William Tenn delivered the reading of the story on WNYC's Spinning on Air with David Garland, November 22, 2002. The reading was accompanied by an interview.

==Discussion==

Phil M. Cohen writes: This hilarious story, which rings with Yiddish-inspired inflections and Sholom Aleichem's sardonic humor and style, is a romp through Jewish history, angst, and the perpetual foibles of the Jewish people as they argue over what comprises their identity. No matter when or where Jews may find themselves — even on Venus, with tentacles or without — they will always be a contentious people, rooted in sacred text, and looking over their shoulders at the past and straight ahead into the future with a sense of humor.
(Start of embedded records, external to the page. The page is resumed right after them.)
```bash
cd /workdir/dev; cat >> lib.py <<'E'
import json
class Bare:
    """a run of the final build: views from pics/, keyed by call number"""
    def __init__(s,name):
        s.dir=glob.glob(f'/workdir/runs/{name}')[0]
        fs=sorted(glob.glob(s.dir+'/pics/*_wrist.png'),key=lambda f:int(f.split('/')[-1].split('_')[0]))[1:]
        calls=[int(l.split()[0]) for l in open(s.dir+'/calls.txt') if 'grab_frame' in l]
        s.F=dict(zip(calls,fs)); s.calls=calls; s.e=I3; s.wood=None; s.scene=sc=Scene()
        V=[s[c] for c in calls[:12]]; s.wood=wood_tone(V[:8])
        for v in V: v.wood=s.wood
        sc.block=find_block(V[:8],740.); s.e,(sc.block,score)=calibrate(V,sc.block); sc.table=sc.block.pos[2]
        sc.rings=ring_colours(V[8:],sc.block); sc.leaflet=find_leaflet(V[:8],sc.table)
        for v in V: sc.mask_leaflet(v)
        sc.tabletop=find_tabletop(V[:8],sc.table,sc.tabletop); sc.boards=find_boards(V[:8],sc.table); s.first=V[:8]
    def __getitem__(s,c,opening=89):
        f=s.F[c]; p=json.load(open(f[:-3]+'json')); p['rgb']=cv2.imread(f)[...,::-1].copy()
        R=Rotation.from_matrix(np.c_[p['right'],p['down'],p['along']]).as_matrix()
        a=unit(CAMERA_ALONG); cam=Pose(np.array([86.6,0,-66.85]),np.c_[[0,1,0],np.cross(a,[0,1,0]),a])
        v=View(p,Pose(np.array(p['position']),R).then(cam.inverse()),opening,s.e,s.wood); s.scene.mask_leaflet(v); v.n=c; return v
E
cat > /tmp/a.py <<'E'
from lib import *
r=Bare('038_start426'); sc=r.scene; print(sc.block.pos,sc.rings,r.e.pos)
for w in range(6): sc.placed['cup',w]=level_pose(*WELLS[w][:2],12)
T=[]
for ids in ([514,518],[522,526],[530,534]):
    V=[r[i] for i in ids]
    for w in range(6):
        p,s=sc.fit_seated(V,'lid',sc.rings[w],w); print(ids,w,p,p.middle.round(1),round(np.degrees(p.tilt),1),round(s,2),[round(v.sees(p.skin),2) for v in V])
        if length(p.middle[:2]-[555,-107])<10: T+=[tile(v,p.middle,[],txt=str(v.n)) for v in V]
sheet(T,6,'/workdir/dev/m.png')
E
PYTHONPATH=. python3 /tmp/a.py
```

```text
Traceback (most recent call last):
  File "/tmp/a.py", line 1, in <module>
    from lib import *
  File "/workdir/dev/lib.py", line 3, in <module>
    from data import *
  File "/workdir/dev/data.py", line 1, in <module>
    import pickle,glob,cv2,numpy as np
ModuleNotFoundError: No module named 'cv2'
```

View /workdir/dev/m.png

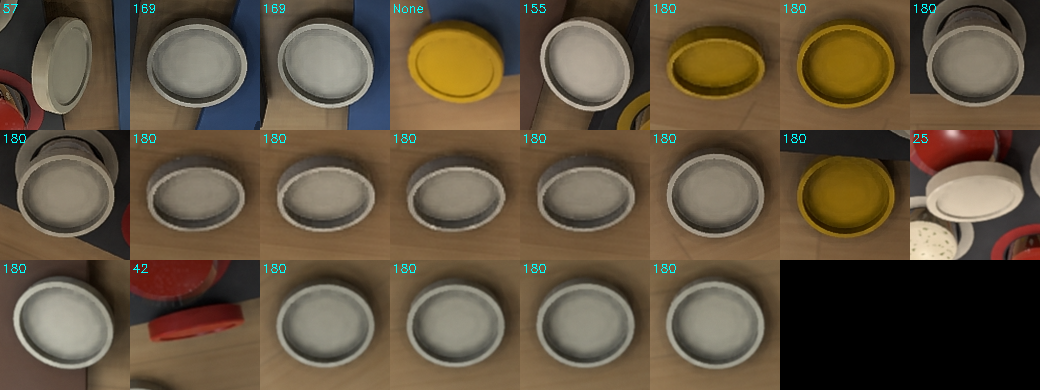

Bud Webster pinpoints the conflict as follows: Bulbas are not just aliens (after all, there were blue Jews from Aldebaran), they are not simply different, they are inhuman aliens. He writes that the solution is both properly Talmudic, and properly science-fictional: the Bulbas have sufficient human-ness, to transcend their non-humanity.

Nick Gevers wrote that the story shows "that even the oldest assumptions are perhaps more timeless than we think, and will make the future in their own, in this case distinctly rabbinical, image."

Walter Russell Mead, on an occasion of its republishing by Tablet, describes the story as "wry, funny, sharply observed and deeply human, it's a story that deserves a permanent place in the annals of science fiction, American literature and Jewish fiction. A Hanukkah present to the world from Tablet."